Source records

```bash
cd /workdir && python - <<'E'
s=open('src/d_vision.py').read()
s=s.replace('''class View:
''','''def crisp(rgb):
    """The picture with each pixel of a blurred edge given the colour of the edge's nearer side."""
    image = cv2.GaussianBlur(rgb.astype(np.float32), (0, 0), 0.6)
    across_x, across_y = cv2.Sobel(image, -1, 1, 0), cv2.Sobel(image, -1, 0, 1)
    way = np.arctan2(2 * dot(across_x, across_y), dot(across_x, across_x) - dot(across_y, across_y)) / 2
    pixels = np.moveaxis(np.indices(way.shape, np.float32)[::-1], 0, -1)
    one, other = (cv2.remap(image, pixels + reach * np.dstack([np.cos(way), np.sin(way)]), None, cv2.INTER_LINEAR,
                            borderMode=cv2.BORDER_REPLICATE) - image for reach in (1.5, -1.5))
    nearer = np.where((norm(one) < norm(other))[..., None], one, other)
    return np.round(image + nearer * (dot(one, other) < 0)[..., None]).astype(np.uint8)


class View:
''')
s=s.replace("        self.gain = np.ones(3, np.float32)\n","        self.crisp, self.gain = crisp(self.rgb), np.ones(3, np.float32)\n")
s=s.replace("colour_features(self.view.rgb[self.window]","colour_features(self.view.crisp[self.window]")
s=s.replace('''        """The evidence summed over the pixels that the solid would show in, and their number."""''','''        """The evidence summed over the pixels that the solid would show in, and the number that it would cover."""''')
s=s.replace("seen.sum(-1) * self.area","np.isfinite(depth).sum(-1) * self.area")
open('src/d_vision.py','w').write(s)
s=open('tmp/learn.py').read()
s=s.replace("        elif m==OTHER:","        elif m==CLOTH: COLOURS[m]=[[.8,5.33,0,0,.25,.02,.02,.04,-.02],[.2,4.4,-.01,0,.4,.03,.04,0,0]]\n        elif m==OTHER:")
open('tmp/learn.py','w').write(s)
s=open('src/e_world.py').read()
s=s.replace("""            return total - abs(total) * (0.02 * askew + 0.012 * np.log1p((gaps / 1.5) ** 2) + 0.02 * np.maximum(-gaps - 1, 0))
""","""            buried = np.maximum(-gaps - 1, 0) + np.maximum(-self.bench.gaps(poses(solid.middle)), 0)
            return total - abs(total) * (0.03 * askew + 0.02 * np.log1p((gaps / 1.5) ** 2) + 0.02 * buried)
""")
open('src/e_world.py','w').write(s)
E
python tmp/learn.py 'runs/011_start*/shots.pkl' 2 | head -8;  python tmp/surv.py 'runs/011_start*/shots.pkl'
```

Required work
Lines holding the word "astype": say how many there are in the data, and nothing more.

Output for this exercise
2